Project "Instance Lottery"

Lv300

Lv300

2024/8/25 05:20 (JST)

セッション情報

For systems that are sensitive to communication latency with the database, the latency caused by inter-AZ communication can be a problem.

In such cases, it will be an option to allocate resources to a single AZ to avoid the latency, at the expense of availability.

However, one thing to note here is that an AZ consists of multiple data centers, so the distance between each EC2 instance and RDS DB instance may vary even within the same AS, which may affect system performance.
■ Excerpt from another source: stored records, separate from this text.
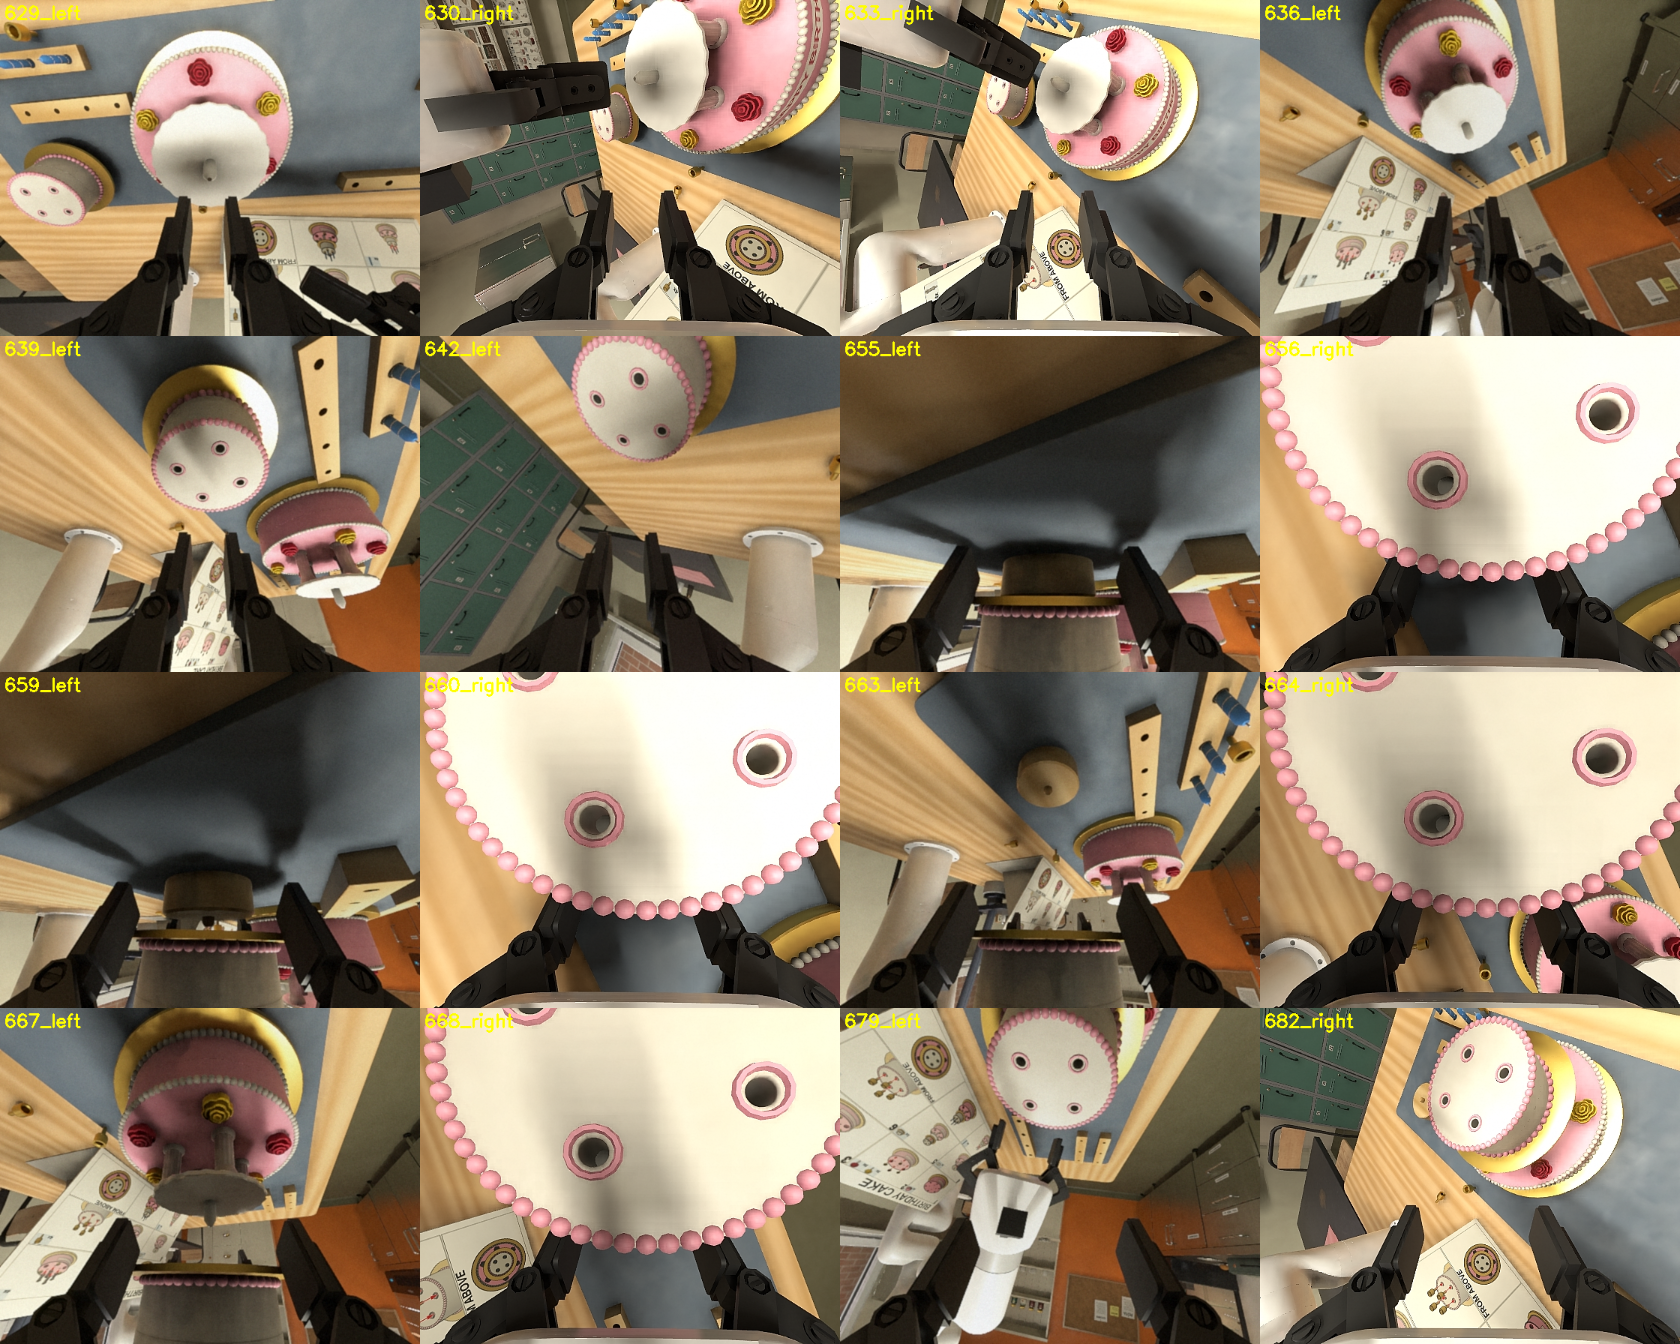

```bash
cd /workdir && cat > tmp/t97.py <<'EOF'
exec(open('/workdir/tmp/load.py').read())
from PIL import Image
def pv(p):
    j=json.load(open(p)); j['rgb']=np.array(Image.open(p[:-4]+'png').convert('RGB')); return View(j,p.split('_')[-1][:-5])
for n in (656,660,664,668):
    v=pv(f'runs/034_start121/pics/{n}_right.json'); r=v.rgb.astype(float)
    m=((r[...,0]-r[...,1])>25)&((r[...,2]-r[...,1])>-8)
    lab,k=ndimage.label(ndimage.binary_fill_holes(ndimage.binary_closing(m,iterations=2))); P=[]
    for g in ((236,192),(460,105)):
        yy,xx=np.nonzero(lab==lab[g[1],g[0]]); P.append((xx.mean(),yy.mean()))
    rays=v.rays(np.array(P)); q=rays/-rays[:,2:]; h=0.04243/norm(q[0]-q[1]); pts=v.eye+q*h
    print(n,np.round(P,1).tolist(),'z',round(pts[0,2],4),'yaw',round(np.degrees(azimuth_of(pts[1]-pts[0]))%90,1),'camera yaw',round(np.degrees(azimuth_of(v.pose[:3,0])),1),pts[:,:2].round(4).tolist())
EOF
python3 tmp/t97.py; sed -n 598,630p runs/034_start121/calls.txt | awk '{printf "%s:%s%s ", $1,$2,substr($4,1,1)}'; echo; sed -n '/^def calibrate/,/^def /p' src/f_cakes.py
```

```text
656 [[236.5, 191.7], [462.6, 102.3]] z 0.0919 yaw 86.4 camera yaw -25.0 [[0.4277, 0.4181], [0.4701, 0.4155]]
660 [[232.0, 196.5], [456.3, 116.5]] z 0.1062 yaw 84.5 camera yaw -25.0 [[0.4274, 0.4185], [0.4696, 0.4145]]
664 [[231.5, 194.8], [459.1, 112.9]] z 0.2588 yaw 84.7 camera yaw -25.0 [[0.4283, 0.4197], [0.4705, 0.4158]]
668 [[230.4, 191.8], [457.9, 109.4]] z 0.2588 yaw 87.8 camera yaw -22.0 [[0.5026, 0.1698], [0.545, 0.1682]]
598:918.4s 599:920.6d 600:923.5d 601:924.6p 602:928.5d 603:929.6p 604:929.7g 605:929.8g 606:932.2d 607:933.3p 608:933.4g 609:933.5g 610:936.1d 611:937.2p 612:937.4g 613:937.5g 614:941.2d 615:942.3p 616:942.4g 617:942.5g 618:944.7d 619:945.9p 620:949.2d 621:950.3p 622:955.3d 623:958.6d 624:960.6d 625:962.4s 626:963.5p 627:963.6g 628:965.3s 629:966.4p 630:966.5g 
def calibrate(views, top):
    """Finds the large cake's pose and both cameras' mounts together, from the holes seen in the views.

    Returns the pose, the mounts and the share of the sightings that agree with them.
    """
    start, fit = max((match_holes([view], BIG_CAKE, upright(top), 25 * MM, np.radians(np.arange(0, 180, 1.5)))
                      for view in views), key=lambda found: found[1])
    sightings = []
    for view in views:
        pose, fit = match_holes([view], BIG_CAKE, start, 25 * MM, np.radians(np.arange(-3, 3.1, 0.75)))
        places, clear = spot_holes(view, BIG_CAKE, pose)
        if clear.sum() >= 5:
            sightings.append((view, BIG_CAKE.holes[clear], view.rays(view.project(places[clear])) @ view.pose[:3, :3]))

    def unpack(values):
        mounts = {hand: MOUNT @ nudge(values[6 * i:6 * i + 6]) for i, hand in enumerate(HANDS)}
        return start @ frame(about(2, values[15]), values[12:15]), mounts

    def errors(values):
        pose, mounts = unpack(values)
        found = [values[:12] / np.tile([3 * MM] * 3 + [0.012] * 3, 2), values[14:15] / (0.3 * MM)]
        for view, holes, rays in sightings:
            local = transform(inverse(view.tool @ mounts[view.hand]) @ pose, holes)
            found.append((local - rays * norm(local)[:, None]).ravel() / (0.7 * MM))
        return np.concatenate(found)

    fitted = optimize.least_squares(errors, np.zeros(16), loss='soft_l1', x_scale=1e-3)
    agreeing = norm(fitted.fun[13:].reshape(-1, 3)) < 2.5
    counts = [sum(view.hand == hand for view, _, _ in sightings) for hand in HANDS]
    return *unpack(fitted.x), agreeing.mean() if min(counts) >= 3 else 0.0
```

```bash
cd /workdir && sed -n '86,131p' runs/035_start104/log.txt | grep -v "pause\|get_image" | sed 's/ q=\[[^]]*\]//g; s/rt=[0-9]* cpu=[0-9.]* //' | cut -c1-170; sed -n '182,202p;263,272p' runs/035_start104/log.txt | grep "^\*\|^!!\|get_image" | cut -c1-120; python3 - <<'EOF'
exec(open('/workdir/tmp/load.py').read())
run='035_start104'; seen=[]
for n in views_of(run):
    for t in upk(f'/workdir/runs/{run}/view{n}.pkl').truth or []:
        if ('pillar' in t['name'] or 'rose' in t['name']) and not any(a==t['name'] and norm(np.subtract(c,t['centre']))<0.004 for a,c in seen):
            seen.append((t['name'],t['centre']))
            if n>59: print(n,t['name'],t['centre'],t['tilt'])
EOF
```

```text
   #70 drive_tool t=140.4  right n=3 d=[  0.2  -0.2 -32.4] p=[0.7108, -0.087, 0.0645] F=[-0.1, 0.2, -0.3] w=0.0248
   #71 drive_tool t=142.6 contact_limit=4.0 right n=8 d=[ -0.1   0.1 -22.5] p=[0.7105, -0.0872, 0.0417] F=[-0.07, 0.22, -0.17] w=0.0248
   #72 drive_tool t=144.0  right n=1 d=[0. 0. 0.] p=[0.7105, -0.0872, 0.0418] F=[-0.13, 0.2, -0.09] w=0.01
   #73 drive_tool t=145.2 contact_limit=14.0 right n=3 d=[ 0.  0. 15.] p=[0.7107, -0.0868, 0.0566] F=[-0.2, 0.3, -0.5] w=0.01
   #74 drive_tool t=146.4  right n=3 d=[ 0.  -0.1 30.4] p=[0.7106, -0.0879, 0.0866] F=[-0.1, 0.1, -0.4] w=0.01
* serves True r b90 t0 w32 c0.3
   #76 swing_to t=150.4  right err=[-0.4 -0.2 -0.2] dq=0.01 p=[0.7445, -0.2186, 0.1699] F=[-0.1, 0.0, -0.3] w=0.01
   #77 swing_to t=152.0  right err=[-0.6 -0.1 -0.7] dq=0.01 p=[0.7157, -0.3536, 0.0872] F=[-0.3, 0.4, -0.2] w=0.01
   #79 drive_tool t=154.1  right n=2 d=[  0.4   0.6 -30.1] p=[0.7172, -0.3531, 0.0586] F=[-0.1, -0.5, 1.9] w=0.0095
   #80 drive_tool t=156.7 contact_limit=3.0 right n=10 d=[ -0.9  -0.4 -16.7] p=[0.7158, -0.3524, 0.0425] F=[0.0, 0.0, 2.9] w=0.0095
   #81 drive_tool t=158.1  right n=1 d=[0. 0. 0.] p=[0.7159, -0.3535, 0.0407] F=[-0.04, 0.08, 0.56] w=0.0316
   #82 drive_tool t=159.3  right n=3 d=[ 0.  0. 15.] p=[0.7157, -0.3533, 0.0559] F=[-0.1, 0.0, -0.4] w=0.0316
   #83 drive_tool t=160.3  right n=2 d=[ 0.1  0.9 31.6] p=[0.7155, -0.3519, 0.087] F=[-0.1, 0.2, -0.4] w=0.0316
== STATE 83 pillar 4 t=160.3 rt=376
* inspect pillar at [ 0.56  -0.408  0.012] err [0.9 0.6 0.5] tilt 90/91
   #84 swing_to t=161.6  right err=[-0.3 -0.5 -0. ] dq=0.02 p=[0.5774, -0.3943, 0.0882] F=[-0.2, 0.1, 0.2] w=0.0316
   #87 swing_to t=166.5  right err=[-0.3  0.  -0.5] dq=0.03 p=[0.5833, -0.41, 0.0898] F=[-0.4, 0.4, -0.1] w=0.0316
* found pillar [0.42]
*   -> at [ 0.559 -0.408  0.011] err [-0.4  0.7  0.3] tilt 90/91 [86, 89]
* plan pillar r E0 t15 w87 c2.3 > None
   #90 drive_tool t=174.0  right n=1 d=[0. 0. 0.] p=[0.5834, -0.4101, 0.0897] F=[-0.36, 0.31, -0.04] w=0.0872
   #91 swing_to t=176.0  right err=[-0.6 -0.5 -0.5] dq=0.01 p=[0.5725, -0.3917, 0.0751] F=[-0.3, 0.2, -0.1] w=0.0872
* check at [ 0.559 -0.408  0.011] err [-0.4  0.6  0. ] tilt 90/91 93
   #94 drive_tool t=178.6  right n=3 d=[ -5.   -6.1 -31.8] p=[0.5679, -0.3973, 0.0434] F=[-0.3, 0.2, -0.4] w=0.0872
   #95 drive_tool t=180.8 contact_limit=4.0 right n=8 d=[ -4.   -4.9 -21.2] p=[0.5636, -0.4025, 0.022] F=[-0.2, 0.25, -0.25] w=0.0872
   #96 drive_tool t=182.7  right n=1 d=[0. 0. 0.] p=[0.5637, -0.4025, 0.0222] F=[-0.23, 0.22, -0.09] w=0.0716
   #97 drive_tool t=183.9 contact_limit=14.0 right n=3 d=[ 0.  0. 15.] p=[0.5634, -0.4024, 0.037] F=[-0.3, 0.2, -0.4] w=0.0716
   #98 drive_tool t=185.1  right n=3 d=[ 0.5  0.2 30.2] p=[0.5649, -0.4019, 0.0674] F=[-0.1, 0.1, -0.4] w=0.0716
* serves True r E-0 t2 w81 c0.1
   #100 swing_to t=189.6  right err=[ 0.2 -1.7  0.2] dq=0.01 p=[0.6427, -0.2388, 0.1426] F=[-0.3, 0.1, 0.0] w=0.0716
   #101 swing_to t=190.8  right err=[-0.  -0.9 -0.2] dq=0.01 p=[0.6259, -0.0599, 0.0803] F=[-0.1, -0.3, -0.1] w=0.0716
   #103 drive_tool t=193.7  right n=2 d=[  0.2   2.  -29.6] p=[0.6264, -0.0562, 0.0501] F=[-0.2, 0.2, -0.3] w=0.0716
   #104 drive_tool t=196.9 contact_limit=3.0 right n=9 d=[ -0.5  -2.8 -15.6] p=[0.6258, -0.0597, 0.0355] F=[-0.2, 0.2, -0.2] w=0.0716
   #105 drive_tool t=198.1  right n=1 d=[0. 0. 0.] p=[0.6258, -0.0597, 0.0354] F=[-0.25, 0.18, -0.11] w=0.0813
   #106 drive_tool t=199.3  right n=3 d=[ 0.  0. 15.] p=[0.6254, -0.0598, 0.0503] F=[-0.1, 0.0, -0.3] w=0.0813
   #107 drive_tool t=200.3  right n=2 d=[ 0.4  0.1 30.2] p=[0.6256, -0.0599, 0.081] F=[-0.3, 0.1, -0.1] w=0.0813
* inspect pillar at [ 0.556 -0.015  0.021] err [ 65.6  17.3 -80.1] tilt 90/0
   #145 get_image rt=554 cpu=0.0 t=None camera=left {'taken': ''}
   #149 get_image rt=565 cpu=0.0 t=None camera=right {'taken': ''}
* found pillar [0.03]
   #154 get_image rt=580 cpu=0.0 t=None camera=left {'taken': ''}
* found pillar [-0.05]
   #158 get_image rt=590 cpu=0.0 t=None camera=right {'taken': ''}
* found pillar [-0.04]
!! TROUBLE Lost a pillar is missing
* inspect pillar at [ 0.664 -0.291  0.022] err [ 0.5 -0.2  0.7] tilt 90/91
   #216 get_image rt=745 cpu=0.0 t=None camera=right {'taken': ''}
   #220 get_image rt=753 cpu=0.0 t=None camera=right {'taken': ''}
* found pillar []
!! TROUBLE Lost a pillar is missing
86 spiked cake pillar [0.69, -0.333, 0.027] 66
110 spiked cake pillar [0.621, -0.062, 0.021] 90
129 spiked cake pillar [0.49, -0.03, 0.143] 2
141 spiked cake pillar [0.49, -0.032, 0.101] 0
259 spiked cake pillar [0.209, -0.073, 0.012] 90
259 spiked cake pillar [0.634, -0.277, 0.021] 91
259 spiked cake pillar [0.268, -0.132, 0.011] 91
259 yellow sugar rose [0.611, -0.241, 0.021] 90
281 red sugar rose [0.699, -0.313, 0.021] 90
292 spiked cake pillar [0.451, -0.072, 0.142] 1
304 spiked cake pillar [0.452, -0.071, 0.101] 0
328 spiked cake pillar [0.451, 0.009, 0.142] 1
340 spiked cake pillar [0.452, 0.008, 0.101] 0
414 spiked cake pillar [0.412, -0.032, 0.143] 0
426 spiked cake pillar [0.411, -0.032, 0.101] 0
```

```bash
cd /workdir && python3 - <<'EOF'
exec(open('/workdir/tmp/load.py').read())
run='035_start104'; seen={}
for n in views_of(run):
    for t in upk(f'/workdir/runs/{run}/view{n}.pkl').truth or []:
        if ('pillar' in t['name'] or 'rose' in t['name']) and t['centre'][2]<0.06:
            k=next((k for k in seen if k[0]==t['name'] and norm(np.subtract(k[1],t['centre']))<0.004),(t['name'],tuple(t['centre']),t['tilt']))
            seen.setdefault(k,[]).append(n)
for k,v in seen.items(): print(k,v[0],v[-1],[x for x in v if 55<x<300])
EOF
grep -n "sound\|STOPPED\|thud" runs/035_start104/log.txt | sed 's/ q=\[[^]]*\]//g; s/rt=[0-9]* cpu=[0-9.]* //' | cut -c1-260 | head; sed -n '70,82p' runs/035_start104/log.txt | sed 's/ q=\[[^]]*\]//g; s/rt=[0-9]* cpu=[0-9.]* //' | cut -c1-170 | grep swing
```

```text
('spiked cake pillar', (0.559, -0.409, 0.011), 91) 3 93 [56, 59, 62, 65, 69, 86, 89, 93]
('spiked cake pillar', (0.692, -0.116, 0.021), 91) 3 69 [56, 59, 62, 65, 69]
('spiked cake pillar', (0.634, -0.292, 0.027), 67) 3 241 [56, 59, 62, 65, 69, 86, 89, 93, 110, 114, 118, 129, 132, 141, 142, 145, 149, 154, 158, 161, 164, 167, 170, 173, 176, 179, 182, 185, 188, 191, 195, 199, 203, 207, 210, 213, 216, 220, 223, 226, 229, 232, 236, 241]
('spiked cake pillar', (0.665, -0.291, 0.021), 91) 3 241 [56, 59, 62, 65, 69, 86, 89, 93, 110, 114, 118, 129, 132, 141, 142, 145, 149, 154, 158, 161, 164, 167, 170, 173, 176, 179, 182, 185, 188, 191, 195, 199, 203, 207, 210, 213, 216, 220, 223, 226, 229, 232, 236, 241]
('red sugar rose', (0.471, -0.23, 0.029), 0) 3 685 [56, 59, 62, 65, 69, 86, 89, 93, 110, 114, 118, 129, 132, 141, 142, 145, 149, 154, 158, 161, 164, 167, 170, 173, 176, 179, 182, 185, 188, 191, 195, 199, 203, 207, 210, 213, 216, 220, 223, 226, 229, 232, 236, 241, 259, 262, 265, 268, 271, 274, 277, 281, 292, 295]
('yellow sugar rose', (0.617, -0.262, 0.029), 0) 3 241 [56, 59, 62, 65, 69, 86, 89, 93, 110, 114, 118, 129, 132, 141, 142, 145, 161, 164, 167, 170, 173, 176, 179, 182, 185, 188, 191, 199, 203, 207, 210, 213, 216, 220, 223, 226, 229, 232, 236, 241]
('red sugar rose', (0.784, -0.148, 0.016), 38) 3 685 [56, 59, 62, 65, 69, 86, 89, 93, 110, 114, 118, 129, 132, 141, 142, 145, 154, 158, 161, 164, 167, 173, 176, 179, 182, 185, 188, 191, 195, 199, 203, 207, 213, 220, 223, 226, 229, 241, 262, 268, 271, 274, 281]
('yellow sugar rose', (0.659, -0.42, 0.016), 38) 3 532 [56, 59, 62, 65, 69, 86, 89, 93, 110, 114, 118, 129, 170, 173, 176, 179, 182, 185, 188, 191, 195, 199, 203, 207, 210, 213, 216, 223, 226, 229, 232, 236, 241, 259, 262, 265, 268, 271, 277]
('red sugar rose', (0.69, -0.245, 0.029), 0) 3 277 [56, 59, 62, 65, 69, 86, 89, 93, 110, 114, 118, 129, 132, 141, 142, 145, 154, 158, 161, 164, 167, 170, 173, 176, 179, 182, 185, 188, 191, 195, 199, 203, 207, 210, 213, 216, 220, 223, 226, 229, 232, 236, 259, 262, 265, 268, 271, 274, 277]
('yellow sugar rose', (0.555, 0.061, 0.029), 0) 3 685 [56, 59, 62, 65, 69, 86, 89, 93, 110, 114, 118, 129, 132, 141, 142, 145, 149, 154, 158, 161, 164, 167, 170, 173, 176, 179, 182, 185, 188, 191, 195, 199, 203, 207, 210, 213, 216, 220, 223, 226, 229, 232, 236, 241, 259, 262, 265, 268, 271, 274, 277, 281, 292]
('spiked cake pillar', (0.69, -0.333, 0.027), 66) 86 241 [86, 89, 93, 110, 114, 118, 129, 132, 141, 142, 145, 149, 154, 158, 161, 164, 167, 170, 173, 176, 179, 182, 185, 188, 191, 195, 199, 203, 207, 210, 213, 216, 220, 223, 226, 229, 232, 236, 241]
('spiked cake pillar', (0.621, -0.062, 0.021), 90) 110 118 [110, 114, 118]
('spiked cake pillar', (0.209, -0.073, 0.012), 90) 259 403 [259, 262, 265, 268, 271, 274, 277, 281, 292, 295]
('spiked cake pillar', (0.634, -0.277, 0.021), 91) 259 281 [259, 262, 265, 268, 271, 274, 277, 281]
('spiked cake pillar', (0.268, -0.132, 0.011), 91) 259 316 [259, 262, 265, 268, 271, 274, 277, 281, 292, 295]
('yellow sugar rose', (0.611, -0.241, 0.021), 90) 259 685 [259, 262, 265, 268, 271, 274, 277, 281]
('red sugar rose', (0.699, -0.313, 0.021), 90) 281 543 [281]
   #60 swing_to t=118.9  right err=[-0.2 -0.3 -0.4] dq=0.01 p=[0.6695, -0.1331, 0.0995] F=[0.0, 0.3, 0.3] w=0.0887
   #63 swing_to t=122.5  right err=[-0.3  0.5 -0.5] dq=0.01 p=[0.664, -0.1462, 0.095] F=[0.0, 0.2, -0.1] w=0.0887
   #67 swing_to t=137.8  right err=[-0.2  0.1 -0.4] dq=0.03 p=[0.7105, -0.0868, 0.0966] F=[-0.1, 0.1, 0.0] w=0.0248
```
This session aims to uncover trends in intra-AZ communication based on actual measurements and provide insights for designing latency-sensitive systems.

Hiroshi  Hayakawa

Hiroshi Hayakawa

- AWS Community Builders -

- AWS Top Engineers(APN) -

- AWS Ambassadors(APN) -

- AWS All Certified Engineers(APN) -



セッションカテゴリ
Computing


関連AWSサービス
EC2


セッションアーカイブ

セッションサマリ(by Amazon Bedrock)
    The presenter, Hiroshi Hayakawa, discusses an experiment called "Instance Lottery" or "Instance Gacha" to investigate latency differences between EC2 instances and RDS endpoints. The motivation came from a social media post suggesting that some instances have significantly higher latency, potentially causing application issues. The experiment involved launching numerous EC2 instances (around 12,000) across four Availability Zones in Oregon and measuring their latency to an RDS instance. The measurement tool, "DB Ping," was created using Python's psycopg3 library. It measured round-trip time (RTT) and turn-around time (TAT) every second for 60 iterations per instance. Key findings: 1. Latency was generally low and stable, with most instances performing well enough for typical applications. 2. Cross-AZ communication showed higher latency spikes (up to 3ms) compared to same-AZ communication. 3. Instance types didn't significantly affect latency spike occurrence rates. 4. T4g.micro instances appeared to have larger spikes, but this may be due to a larger sample size. The presenter concluded that actively replacing instances based on latency might not be necessary for most applications. However, latency-sensitive applications should consider same-AZ deployments or other optimizations. As an aside, the presenter mentioned that AWS Config costs were unexpectedly high, about 60 times more than the EC2 instance costs for this experiment.